I have always worked for someone else and am thus "working class". But I also earn over $100,000 (once you take workplace super into account) so am one who Steve presumably feels has caused others to be on the breadline. Rubbish.

The fact is that "working class" covers those on under the minimum wage through to those earning in the hundreds of thousands.

Am I hurting now? No. Could I lose my job? Yes. Would I be screwed then? Pretty much.

I'm tired of ones "place" in the class system (a system that doesn't actually exist in NZ to any great degree) being determined by income as silly as $100,000.

The real power rests with those that employ others in large numbers, because they have the cashflow to work the court systems, and the political push by virtue of weight of numbers employed with which to threaten the country.
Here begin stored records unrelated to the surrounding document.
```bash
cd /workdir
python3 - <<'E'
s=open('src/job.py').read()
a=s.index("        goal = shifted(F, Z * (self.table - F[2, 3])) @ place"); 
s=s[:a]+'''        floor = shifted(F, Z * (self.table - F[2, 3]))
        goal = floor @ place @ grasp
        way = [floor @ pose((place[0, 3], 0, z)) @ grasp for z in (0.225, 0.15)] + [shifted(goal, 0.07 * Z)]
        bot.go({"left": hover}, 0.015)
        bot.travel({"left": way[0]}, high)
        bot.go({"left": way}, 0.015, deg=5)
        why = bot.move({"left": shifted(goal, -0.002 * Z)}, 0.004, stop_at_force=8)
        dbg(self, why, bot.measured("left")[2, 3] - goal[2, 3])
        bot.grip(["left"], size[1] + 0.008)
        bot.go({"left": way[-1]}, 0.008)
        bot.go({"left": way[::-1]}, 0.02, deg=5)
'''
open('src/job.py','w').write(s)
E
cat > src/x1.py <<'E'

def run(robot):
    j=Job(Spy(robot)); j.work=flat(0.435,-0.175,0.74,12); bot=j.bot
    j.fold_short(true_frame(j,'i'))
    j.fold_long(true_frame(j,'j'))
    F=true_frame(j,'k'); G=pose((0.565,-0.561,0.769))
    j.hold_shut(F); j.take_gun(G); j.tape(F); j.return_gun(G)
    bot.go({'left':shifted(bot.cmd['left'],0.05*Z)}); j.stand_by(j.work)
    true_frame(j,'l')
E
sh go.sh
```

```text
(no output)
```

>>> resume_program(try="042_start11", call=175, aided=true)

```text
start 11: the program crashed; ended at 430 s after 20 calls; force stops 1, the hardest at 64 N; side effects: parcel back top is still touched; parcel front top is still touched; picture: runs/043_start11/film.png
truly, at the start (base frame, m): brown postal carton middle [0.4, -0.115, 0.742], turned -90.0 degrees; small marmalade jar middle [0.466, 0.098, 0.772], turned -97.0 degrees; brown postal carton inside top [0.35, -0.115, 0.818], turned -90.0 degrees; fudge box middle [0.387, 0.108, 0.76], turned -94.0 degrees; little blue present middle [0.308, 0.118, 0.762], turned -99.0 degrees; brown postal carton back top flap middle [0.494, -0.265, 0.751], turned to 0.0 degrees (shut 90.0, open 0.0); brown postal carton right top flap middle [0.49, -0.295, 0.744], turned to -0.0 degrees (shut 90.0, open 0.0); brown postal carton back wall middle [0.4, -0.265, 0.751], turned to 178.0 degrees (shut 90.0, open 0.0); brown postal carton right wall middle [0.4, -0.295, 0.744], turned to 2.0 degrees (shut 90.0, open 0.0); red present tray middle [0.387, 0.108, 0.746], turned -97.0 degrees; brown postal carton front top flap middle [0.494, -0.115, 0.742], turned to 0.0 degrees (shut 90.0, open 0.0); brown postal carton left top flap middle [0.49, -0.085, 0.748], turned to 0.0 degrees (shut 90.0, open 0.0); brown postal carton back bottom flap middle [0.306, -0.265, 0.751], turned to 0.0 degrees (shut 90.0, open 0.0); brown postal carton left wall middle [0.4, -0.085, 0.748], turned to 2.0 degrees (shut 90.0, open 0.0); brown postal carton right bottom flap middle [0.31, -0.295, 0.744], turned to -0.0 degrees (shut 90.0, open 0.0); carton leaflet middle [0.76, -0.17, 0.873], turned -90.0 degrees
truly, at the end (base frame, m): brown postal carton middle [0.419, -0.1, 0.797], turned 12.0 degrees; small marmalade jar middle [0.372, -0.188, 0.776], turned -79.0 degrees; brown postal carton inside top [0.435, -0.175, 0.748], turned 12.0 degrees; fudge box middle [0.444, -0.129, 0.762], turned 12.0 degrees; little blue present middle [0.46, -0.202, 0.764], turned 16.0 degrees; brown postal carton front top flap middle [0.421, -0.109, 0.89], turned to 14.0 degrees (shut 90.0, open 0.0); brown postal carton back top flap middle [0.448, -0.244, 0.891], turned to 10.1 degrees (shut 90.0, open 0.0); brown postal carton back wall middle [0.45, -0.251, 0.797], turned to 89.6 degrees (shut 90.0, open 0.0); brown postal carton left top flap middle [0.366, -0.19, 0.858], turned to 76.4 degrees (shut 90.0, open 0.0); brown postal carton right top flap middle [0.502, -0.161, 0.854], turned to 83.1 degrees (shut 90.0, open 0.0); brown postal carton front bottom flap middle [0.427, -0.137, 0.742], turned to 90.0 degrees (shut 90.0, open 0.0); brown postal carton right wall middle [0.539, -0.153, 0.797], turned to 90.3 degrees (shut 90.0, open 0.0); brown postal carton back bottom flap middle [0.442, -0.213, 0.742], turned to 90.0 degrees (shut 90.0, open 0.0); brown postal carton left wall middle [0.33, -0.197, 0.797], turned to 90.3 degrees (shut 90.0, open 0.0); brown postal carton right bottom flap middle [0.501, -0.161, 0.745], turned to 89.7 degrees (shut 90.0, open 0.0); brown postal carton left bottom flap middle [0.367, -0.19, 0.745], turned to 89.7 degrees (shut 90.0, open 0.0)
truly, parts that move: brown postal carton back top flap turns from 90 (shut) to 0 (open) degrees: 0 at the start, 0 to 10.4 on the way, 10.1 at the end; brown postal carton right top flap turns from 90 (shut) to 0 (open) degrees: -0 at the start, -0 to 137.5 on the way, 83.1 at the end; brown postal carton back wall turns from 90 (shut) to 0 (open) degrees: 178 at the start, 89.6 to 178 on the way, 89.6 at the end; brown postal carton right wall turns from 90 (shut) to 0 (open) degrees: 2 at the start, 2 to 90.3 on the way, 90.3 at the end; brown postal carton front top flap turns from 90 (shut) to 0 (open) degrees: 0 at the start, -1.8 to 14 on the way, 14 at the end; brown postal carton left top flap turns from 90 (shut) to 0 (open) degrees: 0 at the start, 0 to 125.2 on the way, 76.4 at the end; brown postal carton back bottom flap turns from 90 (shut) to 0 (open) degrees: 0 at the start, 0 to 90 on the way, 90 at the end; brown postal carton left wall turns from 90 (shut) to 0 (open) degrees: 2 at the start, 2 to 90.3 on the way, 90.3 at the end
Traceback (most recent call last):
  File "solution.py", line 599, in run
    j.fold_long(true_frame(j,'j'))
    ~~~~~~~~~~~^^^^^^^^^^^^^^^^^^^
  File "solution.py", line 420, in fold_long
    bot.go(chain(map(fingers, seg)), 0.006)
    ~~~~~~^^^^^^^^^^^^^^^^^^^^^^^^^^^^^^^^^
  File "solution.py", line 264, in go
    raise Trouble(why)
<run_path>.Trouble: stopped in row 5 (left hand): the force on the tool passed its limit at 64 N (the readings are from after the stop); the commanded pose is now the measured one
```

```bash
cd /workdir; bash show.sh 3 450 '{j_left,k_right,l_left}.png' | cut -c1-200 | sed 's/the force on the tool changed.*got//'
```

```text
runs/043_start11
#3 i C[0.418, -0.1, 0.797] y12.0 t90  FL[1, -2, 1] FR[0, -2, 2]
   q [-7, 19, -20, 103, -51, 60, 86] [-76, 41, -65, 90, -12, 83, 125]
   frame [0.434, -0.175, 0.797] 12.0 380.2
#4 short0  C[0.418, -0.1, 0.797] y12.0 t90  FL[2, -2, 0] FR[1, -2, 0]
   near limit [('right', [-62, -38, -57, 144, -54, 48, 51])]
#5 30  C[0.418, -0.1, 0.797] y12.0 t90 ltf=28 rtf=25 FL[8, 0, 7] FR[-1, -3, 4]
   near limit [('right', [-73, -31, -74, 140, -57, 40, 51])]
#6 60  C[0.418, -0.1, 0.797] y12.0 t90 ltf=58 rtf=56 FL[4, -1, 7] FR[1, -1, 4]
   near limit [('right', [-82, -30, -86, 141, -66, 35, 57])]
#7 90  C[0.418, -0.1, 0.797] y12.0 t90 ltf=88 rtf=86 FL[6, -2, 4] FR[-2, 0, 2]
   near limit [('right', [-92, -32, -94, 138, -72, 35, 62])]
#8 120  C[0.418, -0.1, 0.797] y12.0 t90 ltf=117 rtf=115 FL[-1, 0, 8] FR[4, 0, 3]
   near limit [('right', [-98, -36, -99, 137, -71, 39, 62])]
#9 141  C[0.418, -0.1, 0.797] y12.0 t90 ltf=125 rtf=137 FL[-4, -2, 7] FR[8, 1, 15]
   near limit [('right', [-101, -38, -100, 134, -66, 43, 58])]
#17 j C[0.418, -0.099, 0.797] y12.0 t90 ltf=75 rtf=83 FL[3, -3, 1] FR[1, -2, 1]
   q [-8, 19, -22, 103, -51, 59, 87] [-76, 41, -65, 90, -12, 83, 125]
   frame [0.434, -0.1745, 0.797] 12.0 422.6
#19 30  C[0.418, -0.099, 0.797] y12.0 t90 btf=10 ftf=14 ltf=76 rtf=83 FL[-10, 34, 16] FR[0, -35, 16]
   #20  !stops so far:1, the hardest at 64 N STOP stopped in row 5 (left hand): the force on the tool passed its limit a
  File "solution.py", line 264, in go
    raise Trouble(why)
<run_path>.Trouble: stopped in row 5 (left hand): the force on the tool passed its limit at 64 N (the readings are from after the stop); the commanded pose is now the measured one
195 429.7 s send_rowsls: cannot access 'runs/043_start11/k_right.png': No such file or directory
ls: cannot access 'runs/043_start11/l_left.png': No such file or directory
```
You need to be considering entities (natural persons and organisations) that have income in the millions when looking for people to share the pain.

Is it reasonable for banks to be making billion dollar profits at a time like this? No. Halving that to the benefit of both borrowers and savers would make a real difference in weathering the storm. Same goes for the energy conglomerates here. Electricity is something we all need. Some real pain can be shared there in order to ease the pain for many many others in the coming winter.